2015-01-21 Thread Ganesh Sittampalam
Hi,

On 21/01/2015 15:51, Ivan Zakharyaschev wrote:

 I've started to explore the available ways to import history from Git,
 and have come to some uncertainty.

Apologies for that, the situation is indeed a little messy.

[...]

 Which tool should I prefer? Are they substantially different? Does
 `darcs convert` work better than `darcs-fastconvert` from
 darcs-bridge? Are there any news in this area?

Note that darcs-fastconvert still exists independently of darcs-bridge,
see https://hackage.haskell.org/package/darcs-fastconvert

I'm not sure how up to date it is though.
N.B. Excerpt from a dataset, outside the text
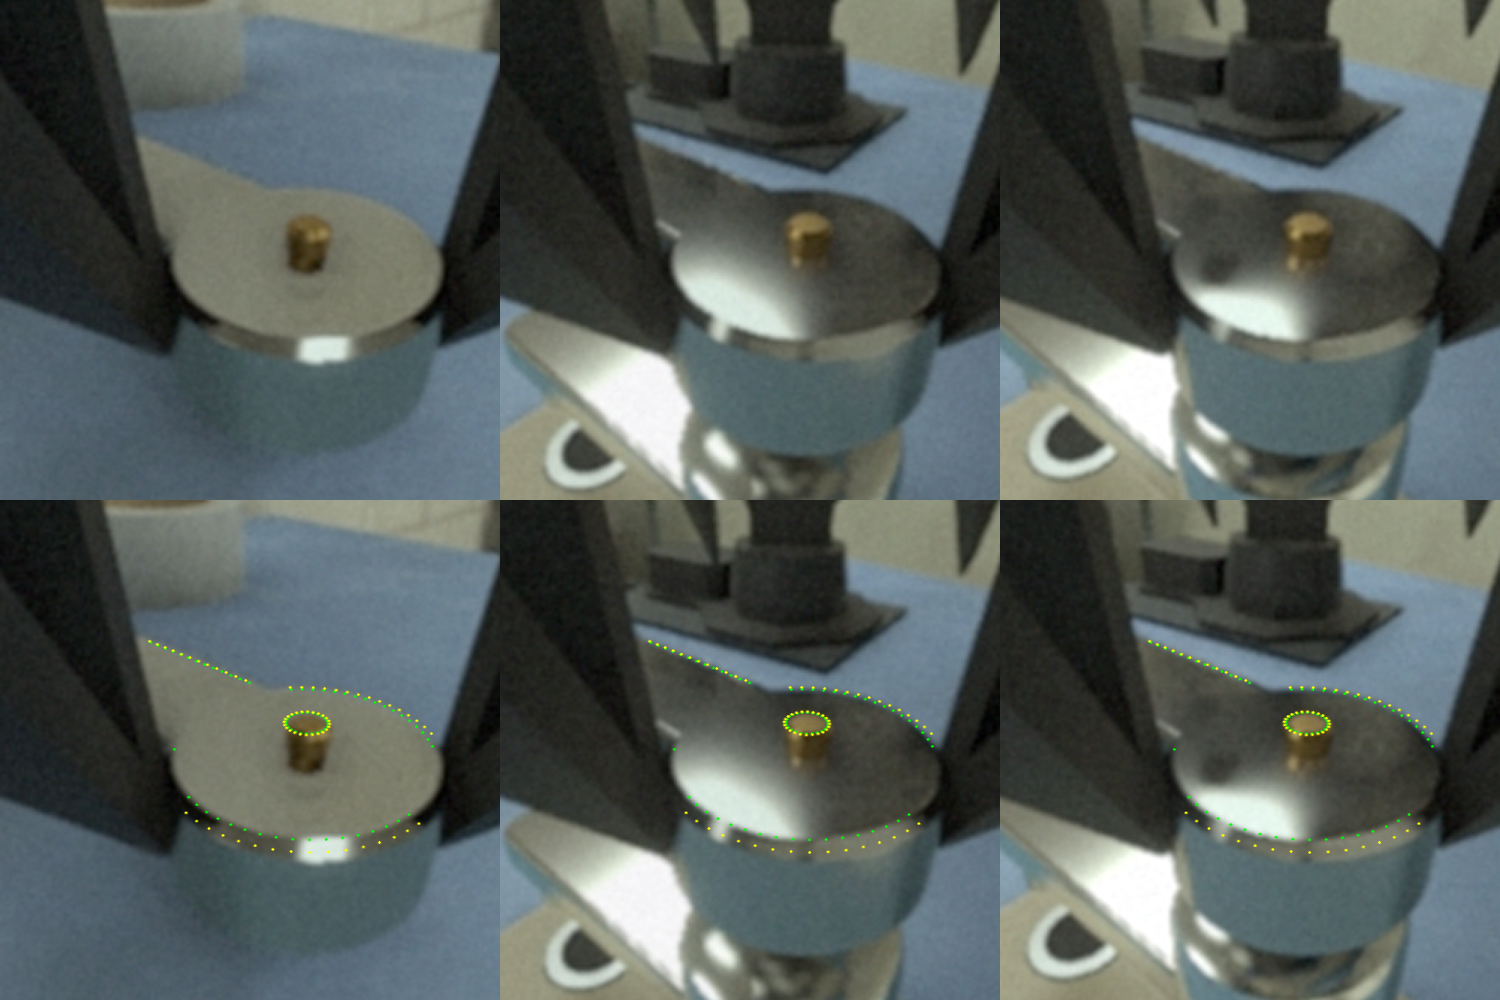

'darcs convert' is currently supported.

 These things seem not to be clarified on the wiki. At least, a note in
 http://darcs.net/DarcsBridgeUsage stating that it is obsolete (if
 this is true) and linking to the more fresh page would help.

Good point, I've updated it as you suggest.

 Also, if I'm using darcs-2.8.4 from my distro, and according to the
 wiki, `darcs convert` is available in darcs-2.10 only, then should I
 build a new darcs or try to build darcs-bridge?

I'd suggest building a new darcs and using 'darcs convert'.